Exercise 2.6: Typeset the recurrence defining the Fibbonacci numbers, along with appropriate initial conditions. Use a single line display, with appropriate spacing commands (\quad's) separating the parts.

## What to do next

There is a lot more to learn, but the above should get you started with typing mathematical material. You'll learn the rest by practicing and referring to books as needed. The authoritative guide for LaTeX with the amsmath extensions is Gratzer's book "Math into LaTeX" (especially Chapter 4 which covers typing mathematics). You should have this book within reach whenever you are working on a TeX document so that you can consult it if necessary. The computer labs have several copies. (If you are at home and don't have a copy handy, use an online reference such as the Harvard's LaTeX Command Reference instead.)

Don't try to learn LaTeX by imitating what you see in other papers (unless you know for sure that the author is a competent LaTeX typist). Many papers written in LaTeX are done poorly (as far as typesetting is concerned), and would make very bad example to follow. You are likely to delevop bad habits (which are hard to shed once you get used to them) if you learn TeX in this way.

A note about display math environments: You will probably be overwhelmed by the variety of display math environments that are available in LaTeX: besides the "align" and "align*" environments discussed above, there is aligned, alignat, gather, gathered, multline, and a few more. However, in practice all you need is align, align*, equation, equation*, and (occasionally) the "cases" environment. I have never felt the need to use any of the other environments.

Note on the "eqnarray" environment: This is the standard LaTeX equation environment, and the one you'll find in books on standard LaTeX (i.e., LaTeX without the ams extensions).
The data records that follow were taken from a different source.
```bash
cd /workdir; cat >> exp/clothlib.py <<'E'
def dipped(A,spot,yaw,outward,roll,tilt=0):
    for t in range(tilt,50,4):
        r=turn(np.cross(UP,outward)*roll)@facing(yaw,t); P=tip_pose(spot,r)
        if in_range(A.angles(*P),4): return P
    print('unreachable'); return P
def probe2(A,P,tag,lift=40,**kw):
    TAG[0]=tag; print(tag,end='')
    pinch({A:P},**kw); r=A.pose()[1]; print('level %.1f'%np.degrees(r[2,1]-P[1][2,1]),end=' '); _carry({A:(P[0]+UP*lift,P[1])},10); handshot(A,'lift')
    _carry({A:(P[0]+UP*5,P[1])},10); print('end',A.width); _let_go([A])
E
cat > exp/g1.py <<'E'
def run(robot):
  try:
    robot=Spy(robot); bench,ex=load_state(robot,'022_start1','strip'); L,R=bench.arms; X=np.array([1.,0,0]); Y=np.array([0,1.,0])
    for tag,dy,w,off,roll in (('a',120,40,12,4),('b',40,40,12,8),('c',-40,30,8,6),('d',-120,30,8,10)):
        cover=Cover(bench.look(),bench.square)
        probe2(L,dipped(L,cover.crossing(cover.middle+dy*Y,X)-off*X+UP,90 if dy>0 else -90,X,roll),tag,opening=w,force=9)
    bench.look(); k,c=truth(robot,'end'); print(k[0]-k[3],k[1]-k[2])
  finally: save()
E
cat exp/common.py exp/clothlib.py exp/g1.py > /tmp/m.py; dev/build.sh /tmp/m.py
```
However, I would not recommend using this environment as the "align" type environments available with the ams-enhanced version of LaTeX provide better looking output, more functionality, and are easier to work with.

Exercise 2.7: As a final exercise in this section, try to typeset the problems of the 2000 UIUC Undergraduate Math Contest. Some hints: Use the following structure:
\documentclass{amsart}
\begin{document}

\begin{enumerate}
\item ...
\item ...
...

\end{enumerate}
\end{document}


Here each item introduces one problem. The items get automatically numbered, so you shouldn't say "Problem 1"; just add the text of the problem.

Extra credit I: Solve these problems.

Extra credit II: Typeset the solutions to these problems. This is a lot more challenging than typesetting the problems since most solutions involve complex math constructs and/or multiline equtions. (The solutions are on the web, in pdf and ps form. I won't give the URL (that would be too tempting!), but with a little digging, you'll find them.)